After protracted negotiations we had taken seats in a coffee lorry, bound for Hargeisa. There were the usual delays as the Somali driver made a last-minute tour of the town in the endeavour to collect additional passengers, and it was soon clear that we should not reach Jijiga by nightfall. Our two soldiers began nervously to complain of danger from brigands, but the journey was uneventful.
Rain came on at sunset and for four hours we made slow progress. The headlights pierced only a few feet of darkness; we skidded and splashed through pools of mud. Our driver wanted to stop and wait for dawn, saying that, even if we reached Jijiga, we should find ourselves locked out. We induced him to go on and at last came to the military post at the outskirts of the town. Here we found another lorry, full of refugees, which had passed us on the road earlier in the day. They had been refused admission and were now huddled together in complete darkness under sodden rugs, twenty or thirty of them, comatose and dejected. Our soldiers climbed down and parleyed; the driver exhibited the consular mailbag which he was carrying; Patrick and I produced our cards of identity. To everyone’s surprise the barrier was pulled back and we drove on to the town. It was to all appearances dead asleep. We could just discern through the blackness that we were in a large square, converted at the moment to a single lake, ankle-deep. We hooted, and presently some Abyssinian soldiers collected round us, some of them drunk, one carrying a storm lantern. They directed us into a kind of pound; the gates were shut behind us and the soldiers prepared to return to bed.
There was no inn of any kind in Jijiga, but the firm of Mohamed Ali kept an upper room of their warehouse for the a
ccommodation of the Harar consul on his periodic visits. We had permission to use this and had wired the local manager to expect us. His representative now appeared in pyjamas, carrying an umbrella in one hand and a lantern in the other.

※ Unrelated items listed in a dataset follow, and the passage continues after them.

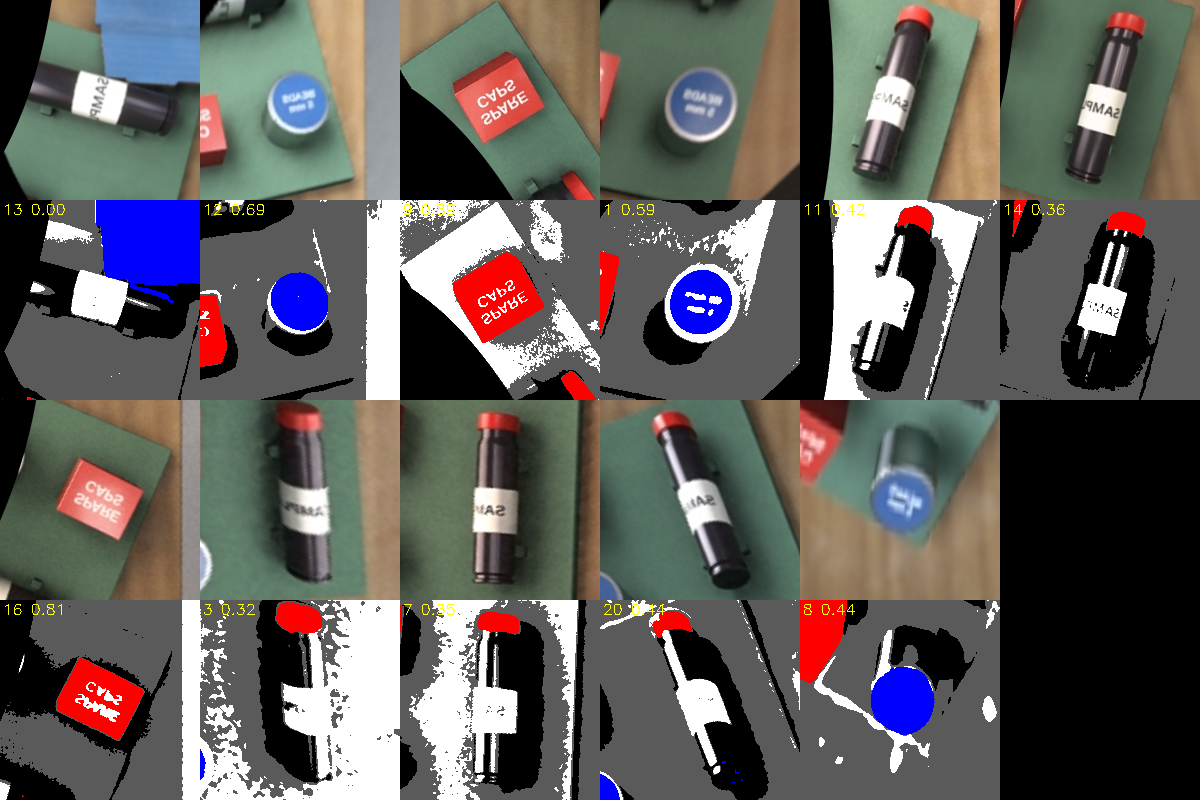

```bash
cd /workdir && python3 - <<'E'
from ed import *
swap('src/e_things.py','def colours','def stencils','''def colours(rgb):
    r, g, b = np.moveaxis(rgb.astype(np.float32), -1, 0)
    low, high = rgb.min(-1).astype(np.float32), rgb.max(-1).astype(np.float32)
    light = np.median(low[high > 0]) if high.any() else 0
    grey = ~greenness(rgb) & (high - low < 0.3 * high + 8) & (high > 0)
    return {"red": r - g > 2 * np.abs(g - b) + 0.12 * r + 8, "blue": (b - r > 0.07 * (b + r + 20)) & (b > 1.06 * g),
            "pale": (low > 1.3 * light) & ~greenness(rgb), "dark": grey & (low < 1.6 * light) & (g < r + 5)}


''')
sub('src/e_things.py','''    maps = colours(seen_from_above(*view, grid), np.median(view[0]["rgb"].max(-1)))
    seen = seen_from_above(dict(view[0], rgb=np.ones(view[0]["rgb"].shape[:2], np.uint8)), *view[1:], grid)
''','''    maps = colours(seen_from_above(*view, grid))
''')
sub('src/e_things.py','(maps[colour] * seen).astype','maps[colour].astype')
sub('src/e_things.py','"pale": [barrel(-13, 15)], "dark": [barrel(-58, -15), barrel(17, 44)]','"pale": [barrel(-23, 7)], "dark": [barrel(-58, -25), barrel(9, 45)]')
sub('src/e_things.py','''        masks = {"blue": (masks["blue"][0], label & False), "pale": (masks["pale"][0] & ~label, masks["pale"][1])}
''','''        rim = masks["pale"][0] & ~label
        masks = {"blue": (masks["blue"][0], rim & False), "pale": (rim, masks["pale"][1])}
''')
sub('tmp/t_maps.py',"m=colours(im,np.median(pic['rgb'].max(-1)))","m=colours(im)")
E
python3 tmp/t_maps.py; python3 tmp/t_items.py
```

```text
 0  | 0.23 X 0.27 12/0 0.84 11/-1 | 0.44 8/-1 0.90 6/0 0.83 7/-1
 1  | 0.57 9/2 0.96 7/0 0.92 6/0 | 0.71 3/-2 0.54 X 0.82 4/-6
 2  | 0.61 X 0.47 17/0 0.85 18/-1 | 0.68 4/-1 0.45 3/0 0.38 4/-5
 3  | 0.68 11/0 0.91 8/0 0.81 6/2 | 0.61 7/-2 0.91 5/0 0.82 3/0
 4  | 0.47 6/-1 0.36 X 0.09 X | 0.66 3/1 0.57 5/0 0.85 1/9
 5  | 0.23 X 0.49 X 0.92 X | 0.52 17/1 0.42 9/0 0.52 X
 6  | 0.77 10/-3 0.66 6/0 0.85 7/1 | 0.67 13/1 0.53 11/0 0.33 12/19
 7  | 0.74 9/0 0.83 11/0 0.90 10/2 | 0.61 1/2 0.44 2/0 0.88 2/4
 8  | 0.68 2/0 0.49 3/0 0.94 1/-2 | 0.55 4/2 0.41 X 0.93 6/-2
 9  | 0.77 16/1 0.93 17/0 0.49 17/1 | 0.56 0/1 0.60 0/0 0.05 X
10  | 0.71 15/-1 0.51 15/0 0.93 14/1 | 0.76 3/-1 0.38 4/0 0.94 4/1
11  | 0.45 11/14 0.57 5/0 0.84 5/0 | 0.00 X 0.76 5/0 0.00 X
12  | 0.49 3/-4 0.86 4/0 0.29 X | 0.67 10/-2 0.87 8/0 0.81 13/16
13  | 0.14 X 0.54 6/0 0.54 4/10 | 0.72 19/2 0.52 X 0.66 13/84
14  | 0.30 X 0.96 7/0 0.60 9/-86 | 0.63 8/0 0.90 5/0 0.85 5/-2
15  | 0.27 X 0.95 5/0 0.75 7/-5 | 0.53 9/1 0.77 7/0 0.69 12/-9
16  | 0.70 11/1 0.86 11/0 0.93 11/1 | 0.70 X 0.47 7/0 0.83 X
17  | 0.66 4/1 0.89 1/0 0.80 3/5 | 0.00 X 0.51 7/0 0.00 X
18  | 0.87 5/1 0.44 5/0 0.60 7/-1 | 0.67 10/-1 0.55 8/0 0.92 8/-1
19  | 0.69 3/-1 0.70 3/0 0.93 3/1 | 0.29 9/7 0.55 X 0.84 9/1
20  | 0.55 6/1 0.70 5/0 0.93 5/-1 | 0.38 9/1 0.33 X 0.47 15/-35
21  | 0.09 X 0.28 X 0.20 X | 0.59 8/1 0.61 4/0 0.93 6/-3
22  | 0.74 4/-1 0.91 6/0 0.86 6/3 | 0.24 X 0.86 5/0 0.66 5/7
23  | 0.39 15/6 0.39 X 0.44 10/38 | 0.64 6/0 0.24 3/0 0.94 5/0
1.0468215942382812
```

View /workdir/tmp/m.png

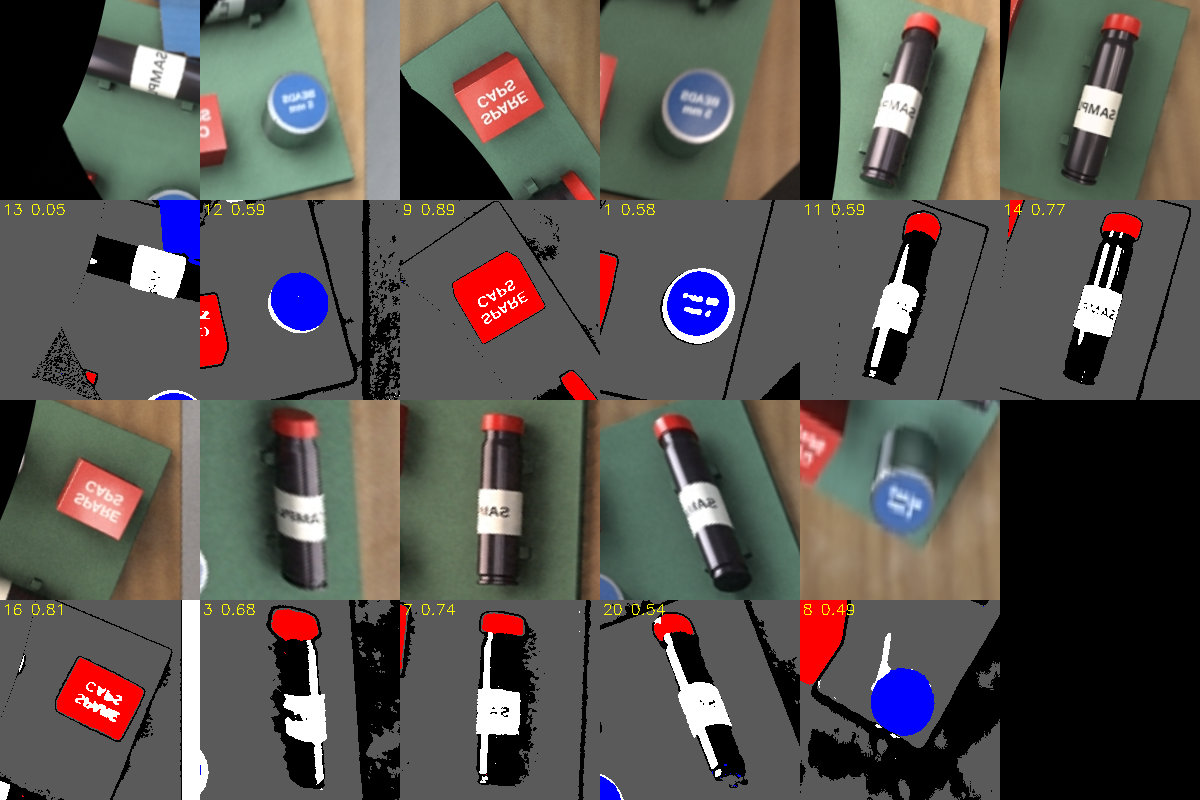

Fresh trouble started, which Mata Hari tried to inflame into a fight, because the soldiers in command refused to let us remove our bags. They had to be seen by the customs officer, who would not come on duty until next morning. As they contained our food, and we had had nothing to eat since midday, the prospect seemed discouraging. The Indian from Mohamed Ali’s told us it was hopeless and that we had better come to our room. Mata Hari, Charles, and I set out with one of our own soldiers to find the customs officer. We knocked up his house, where they refused to open the door but shouted through the keyhole that the customs office was at the French House. A handful of Abyssinians had now collected in the darkness. Mata Hari did all he could to provoke them to violence, but our Harari guard was more conciliatory and eventually we were led through what appeared to be miles of mud to another house which showed a light and a posse of sentries. The nature of the ‘French House’ was not at the moment clear. Sounds of many loud voices came from the interior. After Mata Hari had nearly got himself shot by one of the sentries, the door opened and a small Abyssinian emerged, clean-shaven, dressed in European clothes, horn-spectacled; one of the younger generation. We later learned that he was new to his position, having spent the previous year in prison on a charge of peculation. He came with us to the lorry, apologizing in fluent French for the inconvenience we had suffered. Our bags were surrendered and the Indian led us to our room, where, after supper, we slept on the floor until daybreak.